In nine years with the Heat, Adebayo has been a two-time Olympic gold medalist, a three-time NBA all-star and five team NBA all-defense pick. He’s helped Miami reach the NBA finals in 2020 and 2023.
Clifford saw an NBA Finals game in Miami three years ago as Adebayo’s guest.
But nothing Clifford — who just finished his fifth season at Caldwell Academy, a private school in Greensboro — ever saw from Adebayo would have prepared him for Tuesday night.
Adebayo scored the second-most points in NBA history, only topped by Chamberlain, who had 100 in a game in 1962.
“This is a special moment,” Adebayo said. “It’s Wilt, me, then Kobe, which sounds crazy.”
Adebayo, who is averaging 17.5 points per game this season, had 31 in the first quarter and 43 at halftime. With 22 seconds left in the third quarter, he broke LeBron James’ Heat franchise record of 62 points.

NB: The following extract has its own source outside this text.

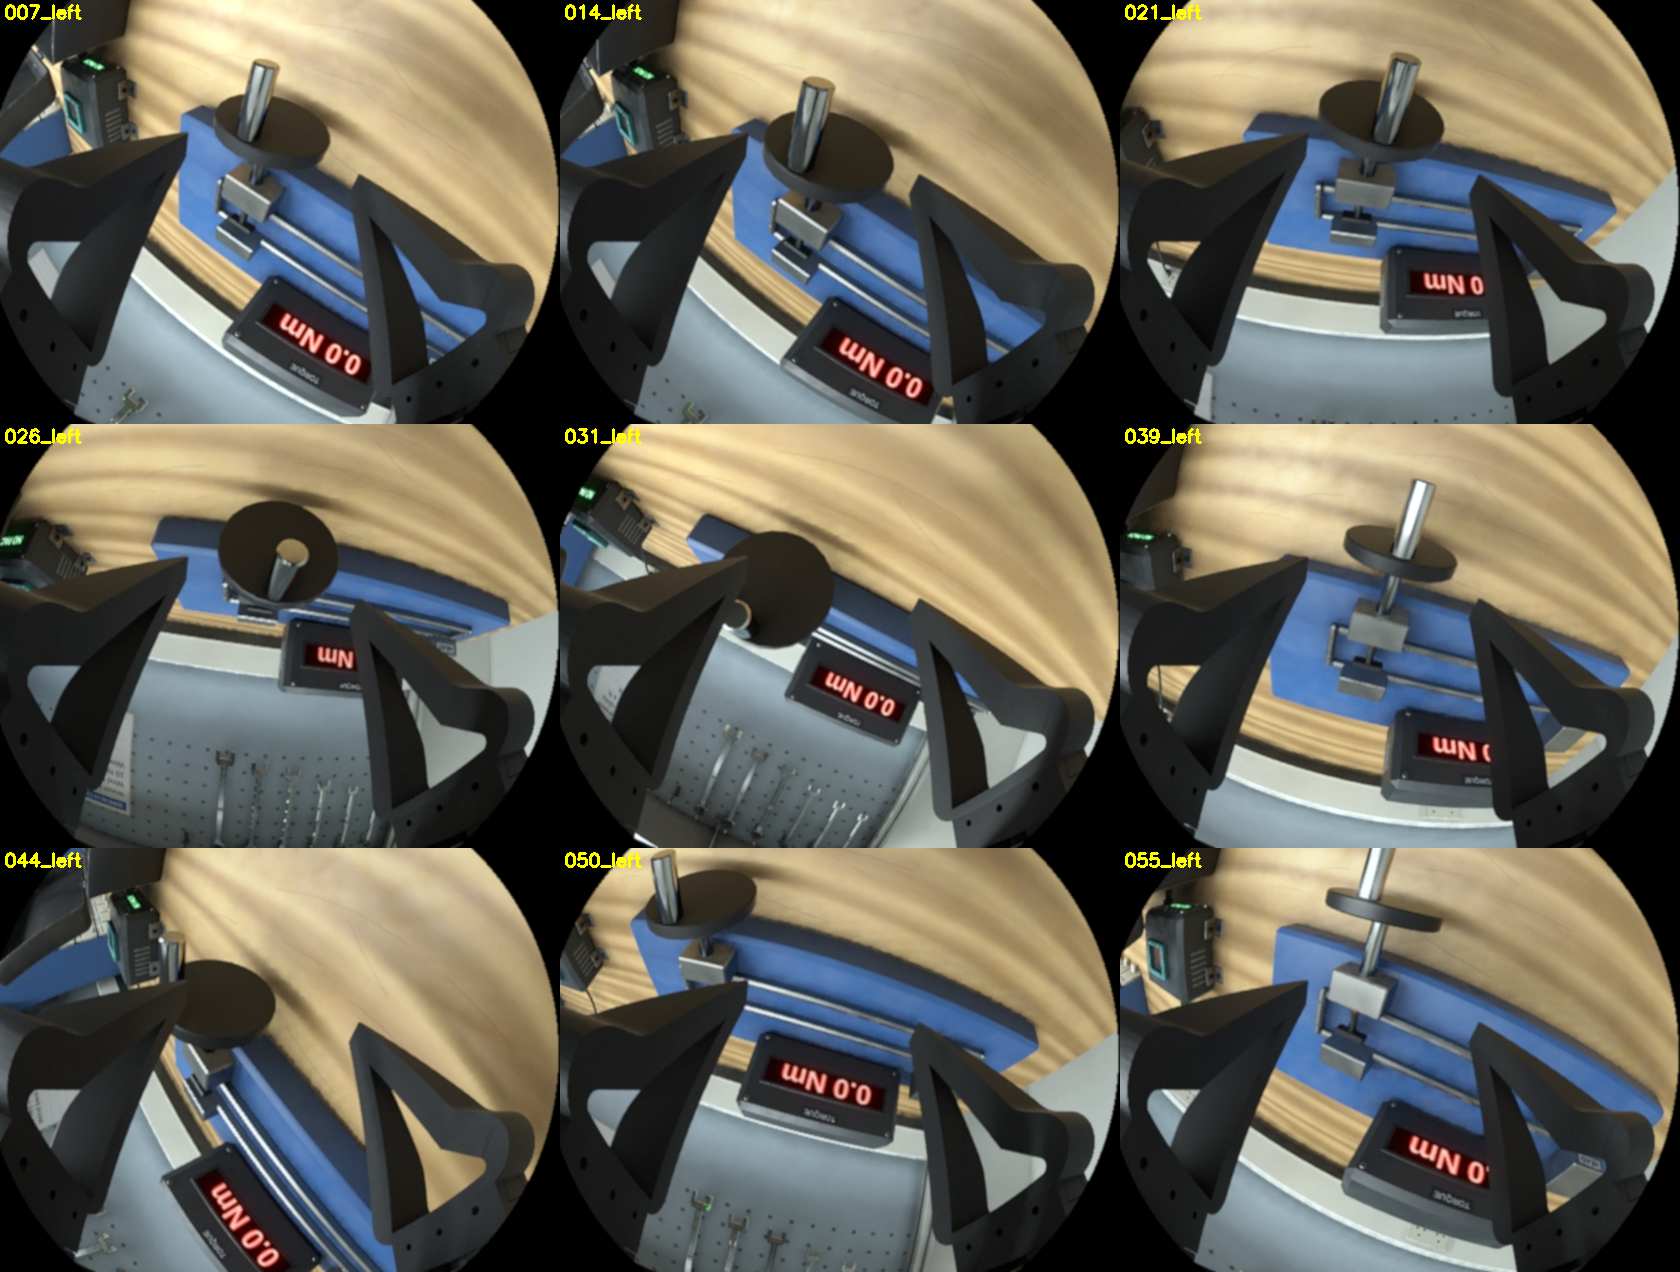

For the game, Adebayo made 36 of 43 free throws — the most free throws made and attempted in an NBA game. His 22 3-point shot attempts tied for the third-most in league history. And Adebayo made 20-of-43 shot attempts.
“Obviously, my teammates were very geeked at halftime,” Adebayo said. “So for me, it was just remaining calm and remaining locked in and understanding that I can go for something special. I didn’t think it was going to be 83.”
At home, in Greensboro, his old high school coach couldn’t help but smile as he watched it all.
“If anybody deserves his day, it’s Bam Adebayo,” Clifford said. “He’s just a phenomenal human being. He’s so unselfish and people really discount how offensively talented he is. He’s just so gifted. So for him to have a night where he’s the most offensively explosive payer in the league, it’s just really cool. You know, I figured he would be in the record books for a lot of things, but not most points in a game.
“So, yeah, that’s just really awesome.”